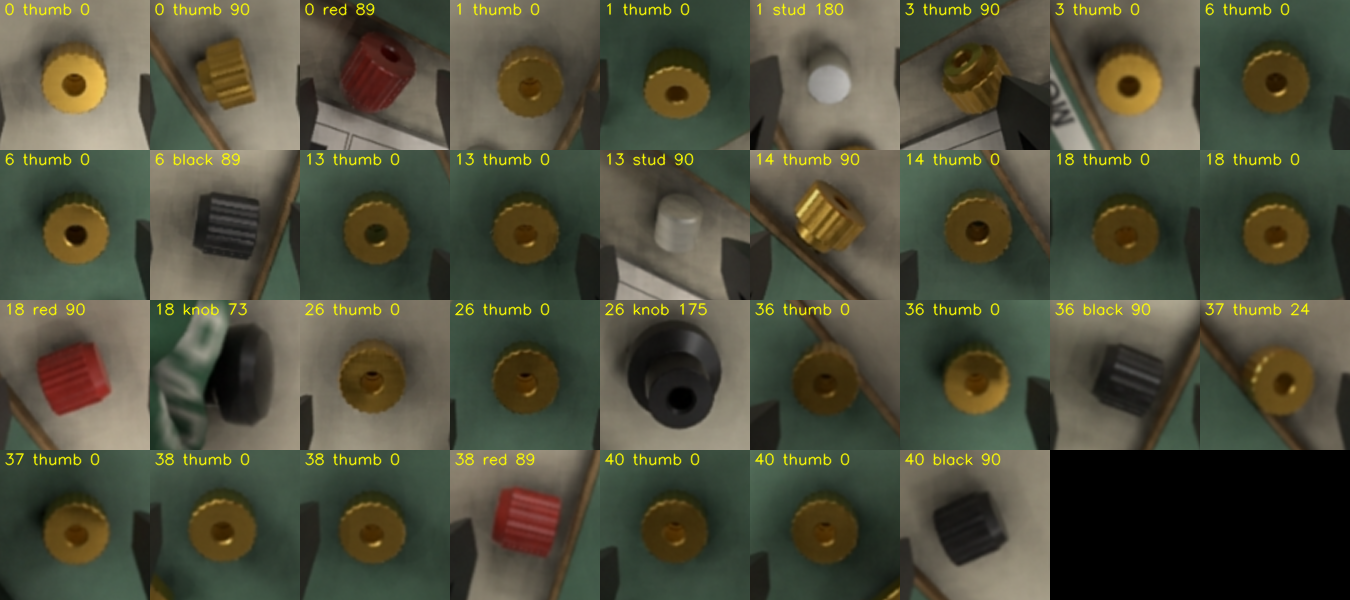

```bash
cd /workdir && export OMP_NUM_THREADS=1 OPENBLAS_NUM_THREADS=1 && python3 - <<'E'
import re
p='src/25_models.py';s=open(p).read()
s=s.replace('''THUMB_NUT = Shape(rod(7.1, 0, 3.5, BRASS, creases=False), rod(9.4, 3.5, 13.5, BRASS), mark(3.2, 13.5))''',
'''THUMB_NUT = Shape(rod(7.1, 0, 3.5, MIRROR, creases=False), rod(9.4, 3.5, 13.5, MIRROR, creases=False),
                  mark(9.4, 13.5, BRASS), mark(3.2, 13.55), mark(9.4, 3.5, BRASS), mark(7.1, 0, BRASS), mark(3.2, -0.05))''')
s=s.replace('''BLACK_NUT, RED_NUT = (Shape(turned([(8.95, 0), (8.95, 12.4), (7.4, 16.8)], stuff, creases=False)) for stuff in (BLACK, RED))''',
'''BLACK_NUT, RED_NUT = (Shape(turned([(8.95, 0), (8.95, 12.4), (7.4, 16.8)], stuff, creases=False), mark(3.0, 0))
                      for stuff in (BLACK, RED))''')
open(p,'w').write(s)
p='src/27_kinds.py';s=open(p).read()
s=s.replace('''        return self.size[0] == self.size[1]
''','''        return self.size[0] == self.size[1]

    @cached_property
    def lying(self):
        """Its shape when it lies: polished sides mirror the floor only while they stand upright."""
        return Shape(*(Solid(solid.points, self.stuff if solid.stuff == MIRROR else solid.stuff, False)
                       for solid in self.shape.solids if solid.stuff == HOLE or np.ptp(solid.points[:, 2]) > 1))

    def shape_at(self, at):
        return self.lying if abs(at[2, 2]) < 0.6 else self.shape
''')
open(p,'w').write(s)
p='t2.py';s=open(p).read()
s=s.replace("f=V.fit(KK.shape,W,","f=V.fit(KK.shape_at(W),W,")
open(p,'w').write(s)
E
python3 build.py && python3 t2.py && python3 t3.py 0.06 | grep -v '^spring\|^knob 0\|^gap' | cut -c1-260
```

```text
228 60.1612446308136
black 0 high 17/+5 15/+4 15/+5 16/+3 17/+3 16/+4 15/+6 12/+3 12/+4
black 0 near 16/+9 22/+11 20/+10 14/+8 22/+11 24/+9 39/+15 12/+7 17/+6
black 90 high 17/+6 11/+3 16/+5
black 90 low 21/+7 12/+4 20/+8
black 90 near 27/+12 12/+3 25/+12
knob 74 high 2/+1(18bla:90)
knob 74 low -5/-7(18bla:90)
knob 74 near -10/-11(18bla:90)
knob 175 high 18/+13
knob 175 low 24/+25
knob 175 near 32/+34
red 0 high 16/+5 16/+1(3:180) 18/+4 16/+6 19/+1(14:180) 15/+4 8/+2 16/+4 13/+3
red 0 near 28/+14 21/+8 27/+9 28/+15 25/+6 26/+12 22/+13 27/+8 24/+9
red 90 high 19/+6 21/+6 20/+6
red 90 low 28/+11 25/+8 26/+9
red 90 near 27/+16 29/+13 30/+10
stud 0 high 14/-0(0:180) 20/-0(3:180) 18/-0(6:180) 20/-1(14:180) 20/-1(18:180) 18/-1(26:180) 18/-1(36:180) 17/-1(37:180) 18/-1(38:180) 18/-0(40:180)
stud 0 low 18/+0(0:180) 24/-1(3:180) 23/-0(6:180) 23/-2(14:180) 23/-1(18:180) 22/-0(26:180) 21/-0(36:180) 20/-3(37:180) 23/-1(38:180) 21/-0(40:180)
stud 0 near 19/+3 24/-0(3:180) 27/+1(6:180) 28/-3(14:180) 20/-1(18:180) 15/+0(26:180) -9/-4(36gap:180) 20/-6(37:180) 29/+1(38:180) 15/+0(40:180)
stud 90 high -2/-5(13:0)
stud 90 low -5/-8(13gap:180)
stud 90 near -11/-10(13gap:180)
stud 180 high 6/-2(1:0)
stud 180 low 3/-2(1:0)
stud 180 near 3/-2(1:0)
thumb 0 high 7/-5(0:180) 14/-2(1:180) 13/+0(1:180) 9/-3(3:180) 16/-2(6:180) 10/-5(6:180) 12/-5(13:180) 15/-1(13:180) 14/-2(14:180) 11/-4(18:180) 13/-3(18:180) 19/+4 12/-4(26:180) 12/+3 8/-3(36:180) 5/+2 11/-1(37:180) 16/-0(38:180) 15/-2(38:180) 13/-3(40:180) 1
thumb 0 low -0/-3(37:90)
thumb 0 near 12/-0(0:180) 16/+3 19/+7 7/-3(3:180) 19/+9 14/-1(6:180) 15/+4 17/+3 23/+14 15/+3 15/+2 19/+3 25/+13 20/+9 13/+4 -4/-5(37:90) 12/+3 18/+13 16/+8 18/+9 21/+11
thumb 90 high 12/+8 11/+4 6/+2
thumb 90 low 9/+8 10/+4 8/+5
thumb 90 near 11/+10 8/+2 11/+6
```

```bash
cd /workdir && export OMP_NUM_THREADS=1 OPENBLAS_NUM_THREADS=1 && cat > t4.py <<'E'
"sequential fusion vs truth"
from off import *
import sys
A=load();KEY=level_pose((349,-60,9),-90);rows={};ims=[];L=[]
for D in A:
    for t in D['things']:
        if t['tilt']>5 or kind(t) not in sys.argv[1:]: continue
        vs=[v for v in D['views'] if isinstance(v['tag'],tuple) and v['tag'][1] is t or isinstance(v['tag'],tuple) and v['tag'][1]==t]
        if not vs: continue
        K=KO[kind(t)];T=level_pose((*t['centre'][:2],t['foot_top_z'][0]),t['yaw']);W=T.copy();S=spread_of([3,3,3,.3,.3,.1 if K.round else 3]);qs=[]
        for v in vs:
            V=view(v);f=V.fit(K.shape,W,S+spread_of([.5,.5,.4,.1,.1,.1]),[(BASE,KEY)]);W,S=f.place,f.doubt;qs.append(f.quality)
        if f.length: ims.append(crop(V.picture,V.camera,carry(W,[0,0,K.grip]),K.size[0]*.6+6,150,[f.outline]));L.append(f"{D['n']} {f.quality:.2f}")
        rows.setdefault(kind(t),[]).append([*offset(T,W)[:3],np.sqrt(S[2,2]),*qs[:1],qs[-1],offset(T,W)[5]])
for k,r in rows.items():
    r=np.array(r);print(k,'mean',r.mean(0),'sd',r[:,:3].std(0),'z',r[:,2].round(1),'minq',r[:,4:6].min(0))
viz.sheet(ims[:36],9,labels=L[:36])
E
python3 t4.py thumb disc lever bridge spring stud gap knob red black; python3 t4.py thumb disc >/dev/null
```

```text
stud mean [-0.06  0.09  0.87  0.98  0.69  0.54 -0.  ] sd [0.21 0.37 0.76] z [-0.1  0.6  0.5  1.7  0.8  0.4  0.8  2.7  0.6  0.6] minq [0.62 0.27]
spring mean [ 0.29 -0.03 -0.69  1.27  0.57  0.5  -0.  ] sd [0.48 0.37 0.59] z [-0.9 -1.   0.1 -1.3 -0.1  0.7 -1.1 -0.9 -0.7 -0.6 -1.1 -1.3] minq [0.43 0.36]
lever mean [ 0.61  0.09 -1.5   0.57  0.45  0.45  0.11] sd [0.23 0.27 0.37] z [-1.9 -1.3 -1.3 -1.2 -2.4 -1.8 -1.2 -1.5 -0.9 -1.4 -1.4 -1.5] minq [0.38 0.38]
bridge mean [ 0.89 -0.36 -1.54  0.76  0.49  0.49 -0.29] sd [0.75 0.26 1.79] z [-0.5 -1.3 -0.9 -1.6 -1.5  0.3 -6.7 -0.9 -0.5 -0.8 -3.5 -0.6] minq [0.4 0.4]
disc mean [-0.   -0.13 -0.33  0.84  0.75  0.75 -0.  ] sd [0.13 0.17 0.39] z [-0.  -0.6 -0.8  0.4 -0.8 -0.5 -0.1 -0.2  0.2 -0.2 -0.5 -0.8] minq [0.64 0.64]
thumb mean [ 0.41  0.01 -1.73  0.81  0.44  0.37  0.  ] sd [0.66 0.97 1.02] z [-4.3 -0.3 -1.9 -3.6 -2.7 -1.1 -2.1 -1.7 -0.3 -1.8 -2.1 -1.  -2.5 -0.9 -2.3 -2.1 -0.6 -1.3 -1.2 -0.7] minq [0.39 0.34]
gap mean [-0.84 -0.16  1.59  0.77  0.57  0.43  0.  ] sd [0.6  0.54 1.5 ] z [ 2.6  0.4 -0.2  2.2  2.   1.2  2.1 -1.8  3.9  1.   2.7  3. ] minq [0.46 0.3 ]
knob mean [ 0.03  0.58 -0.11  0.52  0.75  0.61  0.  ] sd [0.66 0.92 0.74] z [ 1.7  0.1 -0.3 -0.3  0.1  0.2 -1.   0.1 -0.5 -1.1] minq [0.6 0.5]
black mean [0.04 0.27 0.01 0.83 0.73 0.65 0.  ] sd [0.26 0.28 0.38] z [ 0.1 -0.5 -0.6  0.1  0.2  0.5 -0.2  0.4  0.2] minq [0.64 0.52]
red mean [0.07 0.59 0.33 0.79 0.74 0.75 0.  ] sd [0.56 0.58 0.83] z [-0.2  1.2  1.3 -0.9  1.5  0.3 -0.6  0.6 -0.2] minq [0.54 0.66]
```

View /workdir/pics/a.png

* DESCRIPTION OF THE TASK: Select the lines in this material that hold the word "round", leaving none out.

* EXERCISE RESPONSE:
        K=KO[kind(t)];T=level_pose((*t['centre'][:2],t['foot_top_z'][0]),t['yaw']);W=T.copy();S=spread_of([3,3,3,.3,.3,.1 if K.round else 3]);qs=[]
    r=np.array(r);print(k,'mean',r.mean(0),'sd',r[:,:3].std(0),'z',r[:,2].round(1),'minq',r[:,4:6].min(0))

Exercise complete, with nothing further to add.